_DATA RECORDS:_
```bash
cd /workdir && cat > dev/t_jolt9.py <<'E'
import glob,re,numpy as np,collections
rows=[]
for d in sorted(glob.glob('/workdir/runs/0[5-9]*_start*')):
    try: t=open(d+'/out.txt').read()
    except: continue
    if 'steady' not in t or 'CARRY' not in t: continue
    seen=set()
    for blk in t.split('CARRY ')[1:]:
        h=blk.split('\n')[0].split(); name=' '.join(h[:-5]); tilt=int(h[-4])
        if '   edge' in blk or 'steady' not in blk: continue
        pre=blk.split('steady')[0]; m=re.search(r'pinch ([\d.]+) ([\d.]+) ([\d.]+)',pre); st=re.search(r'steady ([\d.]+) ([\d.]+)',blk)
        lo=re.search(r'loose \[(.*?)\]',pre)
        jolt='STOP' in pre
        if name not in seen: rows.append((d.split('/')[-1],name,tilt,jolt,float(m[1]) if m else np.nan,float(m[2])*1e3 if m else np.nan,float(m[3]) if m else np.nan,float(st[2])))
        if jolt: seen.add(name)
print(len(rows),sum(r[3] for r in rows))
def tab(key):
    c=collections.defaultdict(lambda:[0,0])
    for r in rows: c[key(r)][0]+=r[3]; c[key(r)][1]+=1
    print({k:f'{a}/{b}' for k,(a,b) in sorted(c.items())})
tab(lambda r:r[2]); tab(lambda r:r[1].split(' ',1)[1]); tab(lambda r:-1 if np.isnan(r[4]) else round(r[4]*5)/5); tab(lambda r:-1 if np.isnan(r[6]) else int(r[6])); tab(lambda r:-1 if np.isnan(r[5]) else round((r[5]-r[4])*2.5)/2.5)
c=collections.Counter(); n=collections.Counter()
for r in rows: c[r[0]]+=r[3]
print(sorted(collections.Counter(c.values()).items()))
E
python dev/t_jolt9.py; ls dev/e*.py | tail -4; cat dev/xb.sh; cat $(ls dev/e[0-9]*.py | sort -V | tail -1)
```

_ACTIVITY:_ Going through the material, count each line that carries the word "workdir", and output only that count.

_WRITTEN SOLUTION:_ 2